Мать и дочь всё ещё не пришли к согласию, хотя и не спорили больше. Упрямство этих женщин было подобно упрямству гор, сдерживающих удары ветров. Но и горы со временем превращаются в пыль, а когда вокруг тебя смерть и в любой день Великая Пуща может придумать что-то особенное… волей-неволей станешь крепче держать близкого за руку.
— Когда поешь, отнеси и мастеру еды, если нетрудно. То, что он может не есть, не значит, что он не голоден.
— Пожалуй, отнесу прямо сейчас.
Вместе с глубокой глиняной миской и деревянной ложкой волшебник прошёл меж группок симианов, сидевших подле костров к тому, что горел с краю. Почуяв его, ящер поднял голову и в глотке чудовища заклокотало. Паладин, как будто доселе медитировавший, открыл глаза.

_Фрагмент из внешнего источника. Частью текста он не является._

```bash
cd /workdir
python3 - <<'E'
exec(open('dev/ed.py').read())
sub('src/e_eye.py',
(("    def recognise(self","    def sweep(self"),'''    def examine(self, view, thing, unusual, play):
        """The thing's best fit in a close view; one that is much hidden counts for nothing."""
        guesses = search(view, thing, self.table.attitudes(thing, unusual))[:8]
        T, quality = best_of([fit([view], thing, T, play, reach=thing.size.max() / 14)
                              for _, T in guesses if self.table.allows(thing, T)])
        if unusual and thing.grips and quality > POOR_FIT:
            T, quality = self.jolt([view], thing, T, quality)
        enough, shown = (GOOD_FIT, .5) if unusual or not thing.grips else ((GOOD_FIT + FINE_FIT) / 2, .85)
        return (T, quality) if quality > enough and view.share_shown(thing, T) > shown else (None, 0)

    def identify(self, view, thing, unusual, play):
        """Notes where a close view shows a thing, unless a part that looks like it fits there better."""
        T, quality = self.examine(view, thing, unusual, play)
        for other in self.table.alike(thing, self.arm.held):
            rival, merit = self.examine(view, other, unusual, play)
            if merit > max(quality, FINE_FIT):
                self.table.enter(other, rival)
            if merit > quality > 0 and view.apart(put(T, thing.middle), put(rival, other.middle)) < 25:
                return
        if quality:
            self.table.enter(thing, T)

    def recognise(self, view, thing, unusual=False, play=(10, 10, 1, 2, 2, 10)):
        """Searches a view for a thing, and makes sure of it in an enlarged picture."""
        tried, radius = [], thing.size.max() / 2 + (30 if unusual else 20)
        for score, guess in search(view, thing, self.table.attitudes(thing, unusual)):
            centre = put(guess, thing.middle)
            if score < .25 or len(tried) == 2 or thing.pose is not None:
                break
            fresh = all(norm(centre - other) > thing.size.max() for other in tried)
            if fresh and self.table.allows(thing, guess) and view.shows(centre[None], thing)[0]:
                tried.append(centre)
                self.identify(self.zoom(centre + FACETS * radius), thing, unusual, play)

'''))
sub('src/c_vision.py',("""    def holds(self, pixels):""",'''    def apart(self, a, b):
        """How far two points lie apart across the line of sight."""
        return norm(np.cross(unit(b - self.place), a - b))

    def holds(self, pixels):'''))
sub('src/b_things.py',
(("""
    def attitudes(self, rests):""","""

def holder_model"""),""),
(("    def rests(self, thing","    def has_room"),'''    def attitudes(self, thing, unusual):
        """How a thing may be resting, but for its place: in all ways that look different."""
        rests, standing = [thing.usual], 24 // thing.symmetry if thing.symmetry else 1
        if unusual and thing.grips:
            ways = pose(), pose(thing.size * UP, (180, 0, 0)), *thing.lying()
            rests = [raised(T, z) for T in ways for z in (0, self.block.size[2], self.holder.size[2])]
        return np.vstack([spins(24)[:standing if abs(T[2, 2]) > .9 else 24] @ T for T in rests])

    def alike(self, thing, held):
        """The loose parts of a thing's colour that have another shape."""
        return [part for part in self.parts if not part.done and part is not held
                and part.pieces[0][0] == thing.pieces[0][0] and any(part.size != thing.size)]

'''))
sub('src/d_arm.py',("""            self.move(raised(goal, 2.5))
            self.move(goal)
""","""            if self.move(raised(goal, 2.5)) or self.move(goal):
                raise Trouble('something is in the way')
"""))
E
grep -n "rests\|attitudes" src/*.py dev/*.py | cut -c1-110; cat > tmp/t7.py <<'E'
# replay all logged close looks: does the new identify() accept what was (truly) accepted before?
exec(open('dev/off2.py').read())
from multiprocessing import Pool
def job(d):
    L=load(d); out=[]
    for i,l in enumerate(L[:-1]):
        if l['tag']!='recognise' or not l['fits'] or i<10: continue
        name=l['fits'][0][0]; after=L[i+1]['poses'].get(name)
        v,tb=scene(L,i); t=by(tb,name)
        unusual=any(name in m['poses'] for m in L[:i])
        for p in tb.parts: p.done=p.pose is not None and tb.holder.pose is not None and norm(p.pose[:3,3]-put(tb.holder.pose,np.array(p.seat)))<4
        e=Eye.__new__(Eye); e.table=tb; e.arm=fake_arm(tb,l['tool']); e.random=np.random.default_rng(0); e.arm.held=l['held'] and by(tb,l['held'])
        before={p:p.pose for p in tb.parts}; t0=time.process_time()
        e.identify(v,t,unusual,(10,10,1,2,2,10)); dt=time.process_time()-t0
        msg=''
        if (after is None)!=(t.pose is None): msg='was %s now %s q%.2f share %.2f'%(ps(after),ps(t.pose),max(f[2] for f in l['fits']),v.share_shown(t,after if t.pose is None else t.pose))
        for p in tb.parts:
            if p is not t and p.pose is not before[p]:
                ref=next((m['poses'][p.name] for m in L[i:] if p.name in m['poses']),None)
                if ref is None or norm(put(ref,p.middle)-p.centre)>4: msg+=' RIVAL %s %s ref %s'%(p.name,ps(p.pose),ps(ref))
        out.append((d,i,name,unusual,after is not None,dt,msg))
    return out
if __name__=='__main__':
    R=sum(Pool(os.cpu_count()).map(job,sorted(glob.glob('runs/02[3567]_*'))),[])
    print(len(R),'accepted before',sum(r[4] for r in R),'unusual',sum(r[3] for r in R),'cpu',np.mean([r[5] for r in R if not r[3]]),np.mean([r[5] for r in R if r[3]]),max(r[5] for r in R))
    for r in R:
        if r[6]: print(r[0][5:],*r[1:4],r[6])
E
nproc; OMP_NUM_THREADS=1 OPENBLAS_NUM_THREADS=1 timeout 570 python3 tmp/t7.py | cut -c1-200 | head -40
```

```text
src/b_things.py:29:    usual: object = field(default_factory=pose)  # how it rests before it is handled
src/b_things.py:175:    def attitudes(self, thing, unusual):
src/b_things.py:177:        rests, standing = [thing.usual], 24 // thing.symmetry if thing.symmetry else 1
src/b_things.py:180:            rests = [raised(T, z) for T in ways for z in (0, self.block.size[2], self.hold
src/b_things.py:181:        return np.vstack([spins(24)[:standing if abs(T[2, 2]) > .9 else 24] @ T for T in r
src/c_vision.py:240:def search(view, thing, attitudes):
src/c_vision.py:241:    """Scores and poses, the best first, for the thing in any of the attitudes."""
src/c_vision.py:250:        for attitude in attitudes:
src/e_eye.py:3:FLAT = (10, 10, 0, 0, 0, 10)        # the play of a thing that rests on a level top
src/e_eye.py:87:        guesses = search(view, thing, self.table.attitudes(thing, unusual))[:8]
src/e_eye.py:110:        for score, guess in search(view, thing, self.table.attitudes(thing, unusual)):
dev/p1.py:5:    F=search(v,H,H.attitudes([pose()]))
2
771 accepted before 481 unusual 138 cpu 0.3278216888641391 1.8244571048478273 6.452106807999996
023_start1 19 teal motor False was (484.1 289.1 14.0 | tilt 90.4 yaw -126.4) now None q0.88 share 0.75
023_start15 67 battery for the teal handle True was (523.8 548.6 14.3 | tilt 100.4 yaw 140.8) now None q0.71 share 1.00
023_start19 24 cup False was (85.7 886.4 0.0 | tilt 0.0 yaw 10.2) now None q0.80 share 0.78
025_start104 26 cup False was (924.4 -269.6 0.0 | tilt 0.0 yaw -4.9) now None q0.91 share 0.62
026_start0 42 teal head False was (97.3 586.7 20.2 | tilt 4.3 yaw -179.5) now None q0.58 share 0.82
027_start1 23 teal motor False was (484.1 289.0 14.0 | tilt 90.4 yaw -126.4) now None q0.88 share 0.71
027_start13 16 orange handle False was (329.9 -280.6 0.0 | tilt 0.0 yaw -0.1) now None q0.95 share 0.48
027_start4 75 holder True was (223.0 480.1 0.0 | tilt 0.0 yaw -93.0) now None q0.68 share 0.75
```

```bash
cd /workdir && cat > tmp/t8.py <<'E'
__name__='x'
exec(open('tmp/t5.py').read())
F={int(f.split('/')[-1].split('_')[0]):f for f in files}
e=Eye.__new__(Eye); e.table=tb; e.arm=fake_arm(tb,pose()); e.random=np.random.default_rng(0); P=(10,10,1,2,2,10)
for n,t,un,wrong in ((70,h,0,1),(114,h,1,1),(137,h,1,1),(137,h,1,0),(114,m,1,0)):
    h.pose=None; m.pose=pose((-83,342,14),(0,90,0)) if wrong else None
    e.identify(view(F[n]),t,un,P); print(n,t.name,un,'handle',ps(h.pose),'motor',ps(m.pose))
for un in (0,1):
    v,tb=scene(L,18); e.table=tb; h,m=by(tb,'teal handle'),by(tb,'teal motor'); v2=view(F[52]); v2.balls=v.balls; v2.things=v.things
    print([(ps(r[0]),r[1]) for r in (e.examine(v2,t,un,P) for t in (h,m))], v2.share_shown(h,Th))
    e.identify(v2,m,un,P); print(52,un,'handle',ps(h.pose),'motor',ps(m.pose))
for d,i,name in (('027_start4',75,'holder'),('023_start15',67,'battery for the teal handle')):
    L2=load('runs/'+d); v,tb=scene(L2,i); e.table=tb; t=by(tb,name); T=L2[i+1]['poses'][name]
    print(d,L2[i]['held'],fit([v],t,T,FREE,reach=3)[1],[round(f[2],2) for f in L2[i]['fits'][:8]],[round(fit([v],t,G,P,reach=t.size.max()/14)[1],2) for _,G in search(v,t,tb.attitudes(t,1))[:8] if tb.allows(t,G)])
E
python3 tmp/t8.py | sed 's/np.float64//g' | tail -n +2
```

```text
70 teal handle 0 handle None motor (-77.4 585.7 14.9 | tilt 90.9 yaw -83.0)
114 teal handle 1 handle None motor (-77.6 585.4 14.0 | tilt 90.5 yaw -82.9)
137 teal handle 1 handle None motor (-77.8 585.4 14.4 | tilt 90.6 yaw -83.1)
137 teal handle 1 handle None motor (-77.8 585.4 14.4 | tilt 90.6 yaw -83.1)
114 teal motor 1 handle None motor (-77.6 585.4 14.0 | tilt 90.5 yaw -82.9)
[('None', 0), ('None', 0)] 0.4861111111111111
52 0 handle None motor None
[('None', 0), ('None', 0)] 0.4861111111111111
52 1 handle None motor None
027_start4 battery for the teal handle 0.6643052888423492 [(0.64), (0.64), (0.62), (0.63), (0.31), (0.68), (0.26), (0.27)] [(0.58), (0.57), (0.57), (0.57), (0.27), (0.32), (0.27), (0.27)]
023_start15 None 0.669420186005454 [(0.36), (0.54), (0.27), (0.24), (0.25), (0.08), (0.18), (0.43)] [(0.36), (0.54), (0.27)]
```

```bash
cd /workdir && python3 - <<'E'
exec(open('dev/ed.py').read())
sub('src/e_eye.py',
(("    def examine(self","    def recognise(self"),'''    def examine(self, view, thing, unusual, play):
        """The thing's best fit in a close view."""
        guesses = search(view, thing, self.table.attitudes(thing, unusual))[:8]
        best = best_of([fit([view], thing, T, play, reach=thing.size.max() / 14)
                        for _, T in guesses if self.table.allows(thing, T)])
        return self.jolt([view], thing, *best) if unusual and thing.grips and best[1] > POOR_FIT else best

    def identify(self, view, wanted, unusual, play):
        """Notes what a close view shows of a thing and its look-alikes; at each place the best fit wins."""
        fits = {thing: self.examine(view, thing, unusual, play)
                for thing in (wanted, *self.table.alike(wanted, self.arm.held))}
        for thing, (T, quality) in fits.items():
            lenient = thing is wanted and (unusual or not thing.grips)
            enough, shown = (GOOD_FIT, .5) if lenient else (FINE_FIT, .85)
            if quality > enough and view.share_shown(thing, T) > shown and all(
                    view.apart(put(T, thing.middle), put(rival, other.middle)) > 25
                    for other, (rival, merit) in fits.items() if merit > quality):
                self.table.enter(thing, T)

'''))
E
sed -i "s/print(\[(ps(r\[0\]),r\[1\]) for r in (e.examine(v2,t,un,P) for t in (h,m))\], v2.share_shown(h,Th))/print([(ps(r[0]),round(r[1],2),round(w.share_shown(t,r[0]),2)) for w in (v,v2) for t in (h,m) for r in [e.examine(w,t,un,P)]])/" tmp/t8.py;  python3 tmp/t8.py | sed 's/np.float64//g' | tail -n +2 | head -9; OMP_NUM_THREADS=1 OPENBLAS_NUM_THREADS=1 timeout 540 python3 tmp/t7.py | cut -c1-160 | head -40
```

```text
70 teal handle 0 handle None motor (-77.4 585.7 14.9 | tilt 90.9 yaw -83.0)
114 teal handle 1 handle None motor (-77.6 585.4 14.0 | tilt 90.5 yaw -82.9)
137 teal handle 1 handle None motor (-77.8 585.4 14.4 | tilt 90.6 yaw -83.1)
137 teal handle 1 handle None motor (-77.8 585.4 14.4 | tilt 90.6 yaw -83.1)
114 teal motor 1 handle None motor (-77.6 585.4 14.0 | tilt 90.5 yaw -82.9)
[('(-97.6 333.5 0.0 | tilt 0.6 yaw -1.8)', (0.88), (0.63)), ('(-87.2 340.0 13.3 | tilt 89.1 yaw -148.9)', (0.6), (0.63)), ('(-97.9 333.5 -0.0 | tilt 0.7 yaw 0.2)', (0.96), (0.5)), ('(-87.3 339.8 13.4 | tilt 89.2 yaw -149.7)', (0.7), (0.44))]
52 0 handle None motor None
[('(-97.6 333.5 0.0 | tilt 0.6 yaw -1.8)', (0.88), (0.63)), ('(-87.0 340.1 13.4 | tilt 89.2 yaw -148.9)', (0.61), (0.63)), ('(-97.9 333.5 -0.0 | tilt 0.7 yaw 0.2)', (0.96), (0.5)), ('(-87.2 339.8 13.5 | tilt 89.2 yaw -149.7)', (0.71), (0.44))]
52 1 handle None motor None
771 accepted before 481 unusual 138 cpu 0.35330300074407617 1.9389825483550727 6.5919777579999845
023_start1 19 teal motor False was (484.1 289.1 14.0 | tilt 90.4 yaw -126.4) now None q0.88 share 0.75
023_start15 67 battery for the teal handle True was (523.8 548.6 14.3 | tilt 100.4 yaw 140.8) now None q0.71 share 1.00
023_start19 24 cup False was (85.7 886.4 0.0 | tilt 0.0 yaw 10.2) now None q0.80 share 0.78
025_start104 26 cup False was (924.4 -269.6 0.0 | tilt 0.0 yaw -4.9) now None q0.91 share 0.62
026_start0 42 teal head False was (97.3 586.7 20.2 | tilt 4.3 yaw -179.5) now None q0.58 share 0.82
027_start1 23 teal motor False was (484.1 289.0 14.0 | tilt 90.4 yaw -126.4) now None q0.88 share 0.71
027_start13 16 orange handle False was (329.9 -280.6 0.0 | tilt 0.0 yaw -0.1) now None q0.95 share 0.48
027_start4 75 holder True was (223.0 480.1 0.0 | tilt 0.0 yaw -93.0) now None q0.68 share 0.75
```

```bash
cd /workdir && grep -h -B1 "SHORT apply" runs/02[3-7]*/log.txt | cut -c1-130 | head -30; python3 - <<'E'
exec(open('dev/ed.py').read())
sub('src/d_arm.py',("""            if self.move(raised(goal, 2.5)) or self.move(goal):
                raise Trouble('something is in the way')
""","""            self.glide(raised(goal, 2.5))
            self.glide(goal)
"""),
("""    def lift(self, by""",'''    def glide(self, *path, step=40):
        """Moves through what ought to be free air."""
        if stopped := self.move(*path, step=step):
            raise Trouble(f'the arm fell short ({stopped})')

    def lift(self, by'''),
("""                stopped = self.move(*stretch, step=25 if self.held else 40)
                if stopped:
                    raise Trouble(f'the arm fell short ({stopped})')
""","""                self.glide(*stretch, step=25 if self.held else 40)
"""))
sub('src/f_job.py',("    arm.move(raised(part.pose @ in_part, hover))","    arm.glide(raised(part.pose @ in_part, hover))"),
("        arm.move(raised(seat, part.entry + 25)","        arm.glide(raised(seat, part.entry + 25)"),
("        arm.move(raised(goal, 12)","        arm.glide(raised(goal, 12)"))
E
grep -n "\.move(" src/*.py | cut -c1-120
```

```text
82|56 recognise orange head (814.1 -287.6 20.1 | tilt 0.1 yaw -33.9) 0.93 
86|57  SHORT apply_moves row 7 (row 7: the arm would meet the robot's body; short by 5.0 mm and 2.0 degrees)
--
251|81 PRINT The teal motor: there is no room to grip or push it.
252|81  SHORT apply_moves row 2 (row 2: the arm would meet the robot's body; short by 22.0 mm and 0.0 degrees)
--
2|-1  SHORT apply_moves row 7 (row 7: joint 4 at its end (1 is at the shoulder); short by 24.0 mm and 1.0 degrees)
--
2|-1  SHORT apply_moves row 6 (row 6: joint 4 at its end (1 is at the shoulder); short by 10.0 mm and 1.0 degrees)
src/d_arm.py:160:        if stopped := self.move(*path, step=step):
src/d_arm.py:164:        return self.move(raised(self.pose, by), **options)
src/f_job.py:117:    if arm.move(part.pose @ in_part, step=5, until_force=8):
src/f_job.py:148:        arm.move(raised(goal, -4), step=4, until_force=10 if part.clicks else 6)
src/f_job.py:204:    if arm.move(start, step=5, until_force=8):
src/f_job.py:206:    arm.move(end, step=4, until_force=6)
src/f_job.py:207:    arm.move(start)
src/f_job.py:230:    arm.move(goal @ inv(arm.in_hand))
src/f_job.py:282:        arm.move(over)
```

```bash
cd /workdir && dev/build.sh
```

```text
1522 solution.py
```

— Не хотите ли поужинать, мастер? — спросил Тобиус, боясь приблизиться вплотную.
— Опытный воин Горкагохона может месяц жить на воде и внутренней энергии, — молвил сару-рилл.
— Это прекрасно, однако желания не обязаны идти вровень с возможностями. Почему бы не подкрепить силы, раз в этом не будет никакого вреда?
Тобиус был удостоен серьёзного взгляда со значением.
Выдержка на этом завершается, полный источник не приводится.